Network topology and parameter estimation: from experimental design methods to gene regulatory network kinetics using a community based approach
1 T.J. Watson Research Center, Yorktown Heights, New York, USA
2 European Molecular Biology Laboratory, European Bioinformatics Institute, Cambridge, UK
3 Autodesk Research, San Francisco, CA, USA
4 Department of Bioengineering, University of Washington, William H. Foege Building, Box 355061, Seattle, WA 98195-5061, USA
5 Department of Mathematics, MIT, Cambridge, Massachusetts, USA
6 BIOSS Centre for Biological Signalling Studies, University of Freiburg, Schänzlestr. 18, 79104 Freiburg, Germany
7 Merrimack Pharmaceuticals One Kendall Square, Suite B7201, Cambridge, MA 02139, USA
8 Physics Department, University of Freiburg, Hermann-Herder Str.3, 79104 Freiburg, Germany
BMC Systems Biology 2014, 8:13 doi:10.1186/1752-0509-8-13Published: 7 February 2014
Accurate estimation of parameters of biochemical models is required to characterize the dynamics of molecular processes. This problem is intimately linked to identifying the most informative experiments for accomplishing such tasks. While significant progress has been made, effective experimental strategies for parameter identification and for distinguishing among alternative network topologies remain unclear. We approached these questions in an unbiased manner using a unique community-based approach in the context of the DREAM initiative (Dialogue for Reverse Engineering Assessment of Methods). We created an in silico test framework under which participants could probe a network with hidden parameters by requesting a range of experimental assays; results of these experiments were simulated according to a model of network dynamics only partially revealed to participants.

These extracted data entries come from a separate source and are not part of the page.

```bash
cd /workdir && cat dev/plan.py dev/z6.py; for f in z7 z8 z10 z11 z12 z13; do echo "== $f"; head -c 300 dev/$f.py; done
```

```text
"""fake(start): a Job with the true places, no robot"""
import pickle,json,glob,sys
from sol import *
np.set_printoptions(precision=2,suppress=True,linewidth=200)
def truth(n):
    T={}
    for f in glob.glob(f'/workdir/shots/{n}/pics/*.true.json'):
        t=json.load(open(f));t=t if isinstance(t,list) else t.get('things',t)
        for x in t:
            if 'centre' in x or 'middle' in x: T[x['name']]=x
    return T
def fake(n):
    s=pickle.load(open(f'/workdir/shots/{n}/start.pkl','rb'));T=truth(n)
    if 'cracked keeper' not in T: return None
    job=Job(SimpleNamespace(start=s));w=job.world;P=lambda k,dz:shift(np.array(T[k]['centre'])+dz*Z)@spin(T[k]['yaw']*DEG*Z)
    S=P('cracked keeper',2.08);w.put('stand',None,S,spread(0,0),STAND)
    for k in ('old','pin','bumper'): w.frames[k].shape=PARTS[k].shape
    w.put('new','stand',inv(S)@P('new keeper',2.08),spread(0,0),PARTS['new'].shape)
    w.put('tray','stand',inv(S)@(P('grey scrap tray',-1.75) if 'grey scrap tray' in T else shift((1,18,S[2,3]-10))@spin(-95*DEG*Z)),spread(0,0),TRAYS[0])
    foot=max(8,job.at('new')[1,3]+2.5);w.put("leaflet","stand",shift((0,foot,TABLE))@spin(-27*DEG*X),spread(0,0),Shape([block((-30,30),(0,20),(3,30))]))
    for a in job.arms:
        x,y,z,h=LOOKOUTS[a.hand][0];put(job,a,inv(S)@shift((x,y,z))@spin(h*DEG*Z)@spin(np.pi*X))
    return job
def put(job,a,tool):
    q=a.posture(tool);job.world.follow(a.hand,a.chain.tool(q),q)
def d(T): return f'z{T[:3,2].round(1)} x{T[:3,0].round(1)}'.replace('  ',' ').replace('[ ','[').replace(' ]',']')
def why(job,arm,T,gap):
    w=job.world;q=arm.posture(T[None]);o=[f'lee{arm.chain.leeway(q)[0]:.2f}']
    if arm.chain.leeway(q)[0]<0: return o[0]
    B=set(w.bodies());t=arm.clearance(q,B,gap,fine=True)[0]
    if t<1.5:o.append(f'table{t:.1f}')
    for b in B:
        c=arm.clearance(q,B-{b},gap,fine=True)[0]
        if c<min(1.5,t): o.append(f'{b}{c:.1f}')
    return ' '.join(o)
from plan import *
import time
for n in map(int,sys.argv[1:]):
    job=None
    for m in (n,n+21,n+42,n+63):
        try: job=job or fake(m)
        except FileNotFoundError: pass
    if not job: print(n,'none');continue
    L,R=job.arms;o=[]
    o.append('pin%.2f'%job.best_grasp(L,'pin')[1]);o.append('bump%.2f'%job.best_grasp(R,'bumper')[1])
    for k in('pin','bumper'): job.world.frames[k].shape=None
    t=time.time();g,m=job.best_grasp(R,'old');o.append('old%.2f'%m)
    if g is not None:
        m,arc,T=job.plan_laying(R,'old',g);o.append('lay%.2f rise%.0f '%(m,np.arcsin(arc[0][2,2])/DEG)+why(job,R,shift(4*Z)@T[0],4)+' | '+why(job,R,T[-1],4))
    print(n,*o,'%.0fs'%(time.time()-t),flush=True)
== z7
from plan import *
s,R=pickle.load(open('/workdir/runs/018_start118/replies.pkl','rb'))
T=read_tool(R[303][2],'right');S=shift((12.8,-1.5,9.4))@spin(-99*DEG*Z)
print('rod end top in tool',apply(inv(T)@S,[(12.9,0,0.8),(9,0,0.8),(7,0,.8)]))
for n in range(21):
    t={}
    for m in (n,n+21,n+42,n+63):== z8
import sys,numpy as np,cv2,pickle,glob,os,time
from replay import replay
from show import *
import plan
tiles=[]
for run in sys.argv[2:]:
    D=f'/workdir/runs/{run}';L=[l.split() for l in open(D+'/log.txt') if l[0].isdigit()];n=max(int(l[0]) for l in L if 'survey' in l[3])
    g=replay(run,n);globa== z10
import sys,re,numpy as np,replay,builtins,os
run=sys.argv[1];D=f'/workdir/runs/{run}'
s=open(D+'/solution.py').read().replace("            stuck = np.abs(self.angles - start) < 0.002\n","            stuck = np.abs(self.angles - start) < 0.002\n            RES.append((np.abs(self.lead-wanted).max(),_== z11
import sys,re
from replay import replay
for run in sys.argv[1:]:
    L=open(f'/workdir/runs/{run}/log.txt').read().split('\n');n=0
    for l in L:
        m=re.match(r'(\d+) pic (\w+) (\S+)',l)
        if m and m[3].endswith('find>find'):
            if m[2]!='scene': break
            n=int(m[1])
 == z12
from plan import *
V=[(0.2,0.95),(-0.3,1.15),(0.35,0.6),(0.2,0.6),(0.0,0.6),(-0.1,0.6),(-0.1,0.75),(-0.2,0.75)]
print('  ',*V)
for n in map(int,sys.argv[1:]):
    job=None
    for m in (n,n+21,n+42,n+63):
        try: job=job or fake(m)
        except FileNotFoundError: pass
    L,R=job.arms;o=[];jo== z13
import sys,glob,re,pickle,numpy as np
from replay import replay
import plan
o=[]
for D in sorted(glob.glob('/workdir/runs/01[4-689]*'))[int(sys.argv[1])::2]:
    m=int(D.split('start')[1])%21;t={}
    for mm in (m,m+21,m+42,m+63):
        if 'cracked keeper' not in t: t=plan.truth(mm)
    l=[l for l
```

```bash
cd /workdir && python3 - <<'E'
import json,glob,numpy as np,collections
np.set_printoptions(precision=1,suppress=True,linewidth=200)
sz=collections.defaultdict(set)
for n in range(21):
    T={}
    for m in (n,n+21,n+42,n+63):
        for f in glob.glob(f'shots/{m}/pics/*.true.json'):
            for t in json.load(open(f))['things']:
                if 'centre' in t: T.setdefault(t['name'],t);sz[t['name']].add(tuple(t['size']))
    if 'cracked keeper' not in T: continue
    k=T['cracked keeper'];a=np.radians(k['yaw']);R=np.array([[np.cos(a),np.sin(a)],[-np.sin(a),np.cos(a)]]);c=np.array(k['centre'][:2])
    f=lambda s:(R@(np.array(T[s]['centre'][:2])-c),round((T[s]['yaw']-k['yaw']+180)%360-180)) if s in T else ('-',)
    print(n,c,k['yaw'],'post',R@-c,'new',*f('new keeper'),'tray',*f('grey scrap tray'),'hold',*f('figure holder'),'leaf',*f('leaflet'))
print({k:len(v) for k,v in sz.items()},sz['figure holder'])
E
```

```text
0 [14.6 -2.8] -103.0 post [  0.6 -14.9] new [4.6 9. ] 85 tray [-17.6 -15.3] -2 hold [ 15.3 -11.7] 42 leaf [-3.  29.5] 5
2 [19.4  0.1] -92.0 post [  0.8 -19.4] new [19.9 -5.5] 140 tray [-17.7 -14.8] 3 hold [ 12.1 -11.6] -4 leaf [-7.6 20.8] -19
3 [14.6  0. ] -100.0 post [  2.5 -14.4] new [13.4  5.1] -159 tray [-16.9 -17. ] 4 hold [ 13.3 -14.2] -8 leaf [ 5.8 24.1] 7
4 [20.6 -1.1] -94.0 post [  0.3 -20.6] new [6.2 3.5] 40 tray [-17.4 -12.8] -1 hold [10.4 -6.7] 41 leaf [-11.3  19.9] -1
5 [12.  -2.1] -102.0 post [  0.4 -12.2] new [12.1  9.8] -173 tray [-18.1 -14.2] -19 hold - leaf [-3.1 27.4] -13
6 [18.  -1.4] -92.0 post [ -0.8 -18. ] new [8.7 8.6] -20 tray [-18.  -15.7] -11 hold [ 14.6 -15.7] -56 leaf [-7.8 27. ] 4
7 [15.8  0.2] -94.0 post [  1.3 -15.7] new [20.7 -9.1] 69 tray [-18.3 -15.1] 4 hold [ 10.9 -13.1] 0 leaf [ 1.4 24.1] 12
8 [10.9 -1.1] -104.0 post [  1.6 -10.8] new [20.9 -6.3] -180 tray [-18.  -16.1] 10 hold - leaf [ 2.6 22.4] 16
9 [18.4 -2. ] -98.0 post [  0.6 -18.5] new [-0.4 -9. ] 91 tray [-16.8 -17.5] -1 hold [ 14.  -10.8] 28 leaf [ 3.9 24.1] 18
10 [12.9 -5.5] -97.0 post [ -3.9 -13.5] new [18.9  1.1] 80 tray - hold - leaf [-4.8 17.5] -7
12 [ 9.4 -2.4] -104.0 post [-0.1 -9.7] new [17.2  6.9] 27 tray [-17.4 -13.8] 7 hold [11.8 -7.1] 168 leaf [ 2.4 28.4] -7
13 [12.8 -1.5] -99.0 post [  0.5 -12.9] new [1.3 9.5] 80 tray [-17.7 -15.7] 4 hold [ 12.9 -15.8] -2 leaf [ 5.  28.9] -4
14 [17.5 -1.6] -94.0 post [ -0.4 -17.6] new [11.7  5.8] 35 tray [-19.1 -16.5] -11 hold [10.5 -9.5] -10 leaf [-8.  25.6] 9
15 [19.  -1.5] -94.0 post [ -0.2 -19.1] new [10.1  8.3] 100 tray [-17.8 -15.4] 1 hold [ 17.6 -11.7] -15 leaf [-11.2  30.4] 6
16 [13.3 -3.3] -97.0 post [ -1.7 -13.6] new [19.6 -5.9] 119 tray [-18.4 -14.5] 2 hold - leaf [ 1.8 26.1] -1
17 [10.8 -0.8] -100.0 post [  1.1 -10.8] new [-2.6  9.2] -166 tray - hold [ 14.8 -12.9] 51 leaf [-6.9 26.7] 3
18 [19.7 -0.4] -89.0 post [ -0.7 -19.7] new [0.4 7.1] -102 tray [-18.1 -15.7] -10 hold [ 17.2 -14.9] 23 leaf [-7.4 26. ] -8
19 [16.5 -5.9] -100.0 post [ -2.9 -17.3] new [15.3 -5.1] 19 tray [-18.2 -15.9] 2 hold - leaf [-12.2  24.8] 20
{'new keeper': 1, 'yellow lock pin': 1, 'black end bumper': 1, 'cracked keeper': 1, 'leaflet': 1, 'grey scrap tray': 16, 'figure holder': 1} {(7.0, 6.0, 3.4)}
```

We proposed two challenges; in the first, participants were given the topology and underlying biochemical structure of a 9-gene regulatory network and were asked to determine its parameter values. In the second challenge, participants were given an incomplete topology with 11 genes and asked to find three missing links in the model. In both challenges, a budget was provided to buy experimental data generated in silico with the model and mimicking the features of different common experimental techniques, such as microarrays and fluorescence microscopy. Data could be bought at any stage, allowing participants to implement an iterative loop of experiments and computation.
A total of 19 teams participated in this competition. The results suggest that the combination of state-of-the-art parameter estimation and a varied set of experimental methods using a few datasets, mostly fluorescence imaging data, can accurately determine parameters of biochemical models of gene regulation. However, the task is considerably more difficult if the gene network topology is not completely defined, as in challenge 2. Importantly, we found that aggregating independent parameter predictions and network topology across submissions creates a solution that can be better than the one from the best-performing submission.